February 20, 2018 – When we returned from Costa Rica this week we were swamped with things to do and I went out at bought a ready-made chicken for our dinner. The chicken comes in a plastic container that is stamped recyclable. The bottom is black plastic. The top is clear. In Toronto, I can put the clear plastic into the recycling bins in our apartment. The black plastic bottom, even though it is marked recyclable, I cannot. That’s because Toronto has no market for recycled dark plastics, brown and black.
The world needs recycling champions that can accept all types of plastics for reuse so that very little new plastic needs to be manufactured from petroleum products. In looking around for answers to improved plastic recycling I ran across the Association of Plastic Recyclers (APR). This organization has recently launched a campaign to increase the demand for recycled plastics while advocating for improved recycling programs throughout North America.
Companies on board include:
- Nestle
- Denton Plastics
- Champion Polymer Recycling
- Berry Global
- Campbells Soup Co.
- Coca-Cola North America
- Envision Plastics
- Keurig Green Mountain, Inc.
- KW Plastics
- Merlin Plastics
- Plastipak/Clean Tech Inc.,
- Â Procter & Gamble Company
- Target Corp.
All these companies are committed to maximizing the use and reuse of plastic polymers and resins. The initial reuse involves turning waste plastic into pallets for warehousing, replacing the use of wood. In one company 250,000 plastic pallets made from recycled resins replaced wooden ones saving thousands of trees while removing thousands of tons of plastic from landfill.
Plastic recycling and reuse isn’t the only answer to the plastic problem that today adds more than 30 million tons of the stuff to landfill in the U.S. alone annually and contaminates the oceans of the world at the rate of 13,000 pieces per square kilometer. Six years ago I wrote about one company, Phoenix Depot International, a Markham, Ontario startup, that takes any kind of plastic waste and puts it through a zero-emission cooking process to yield diesel, gasoline, and black carbon, the latter having a number of commercial uses.

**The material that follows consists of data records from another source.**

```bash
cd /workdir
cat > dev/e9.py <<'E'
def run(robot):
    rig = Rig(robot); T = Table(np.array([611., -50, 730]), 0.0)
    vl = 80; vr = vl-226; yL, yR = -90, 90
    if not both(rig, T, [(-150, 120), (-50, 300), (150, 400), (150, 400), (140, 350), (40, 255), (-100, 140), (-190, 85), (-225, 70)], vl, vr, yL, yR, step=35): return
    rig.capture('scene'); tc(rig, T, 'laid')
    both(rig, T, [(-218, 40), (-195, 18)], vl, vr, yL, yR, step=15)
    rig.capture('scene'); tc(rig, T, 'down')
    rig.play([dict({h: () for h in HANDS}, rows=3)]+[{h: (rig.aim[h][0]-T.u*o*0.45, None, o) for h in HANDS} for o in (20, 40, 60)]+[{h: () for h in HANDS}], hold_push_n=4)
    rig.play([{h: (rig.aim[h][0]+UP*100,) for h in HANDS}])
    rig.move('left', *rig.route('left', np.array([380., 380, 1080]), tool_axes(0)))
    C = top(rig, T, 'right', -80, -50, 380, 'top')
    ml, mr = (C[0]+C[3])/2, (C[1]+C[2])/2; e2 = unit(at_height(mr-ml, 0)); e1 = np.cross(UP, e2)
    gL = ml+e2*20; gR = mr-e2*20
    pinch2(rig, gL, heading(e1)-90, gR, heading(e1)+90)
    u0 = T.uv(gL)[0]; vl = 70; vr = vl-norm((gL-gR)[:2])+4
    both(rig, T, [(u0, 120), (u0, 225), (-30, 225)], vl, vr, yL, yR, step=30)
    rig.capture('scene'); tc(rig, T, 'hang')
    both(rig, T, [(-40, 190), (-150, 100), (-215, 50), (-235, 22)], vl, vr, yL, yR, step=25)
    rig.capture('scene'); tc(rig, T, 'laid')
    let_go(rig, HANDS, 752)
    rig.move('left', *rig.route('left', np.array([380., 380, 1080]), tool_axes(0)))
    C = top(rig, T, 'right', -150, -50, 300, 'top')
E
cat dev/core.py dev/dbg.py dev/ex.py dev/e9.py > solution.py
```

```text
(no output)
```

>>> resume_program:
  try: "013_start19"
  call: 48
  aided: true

Phoenix is one of a number of companies using waste plastic as a resource to create valuable commercial products from fuels to building materials. Plastic should never end up in a landfill, or in the ocean. The governments that have allowed these materials to become part of our convenient daily lives should be obligated to ensure that this human-created problem for the environment goes away more than 70 years after we began it.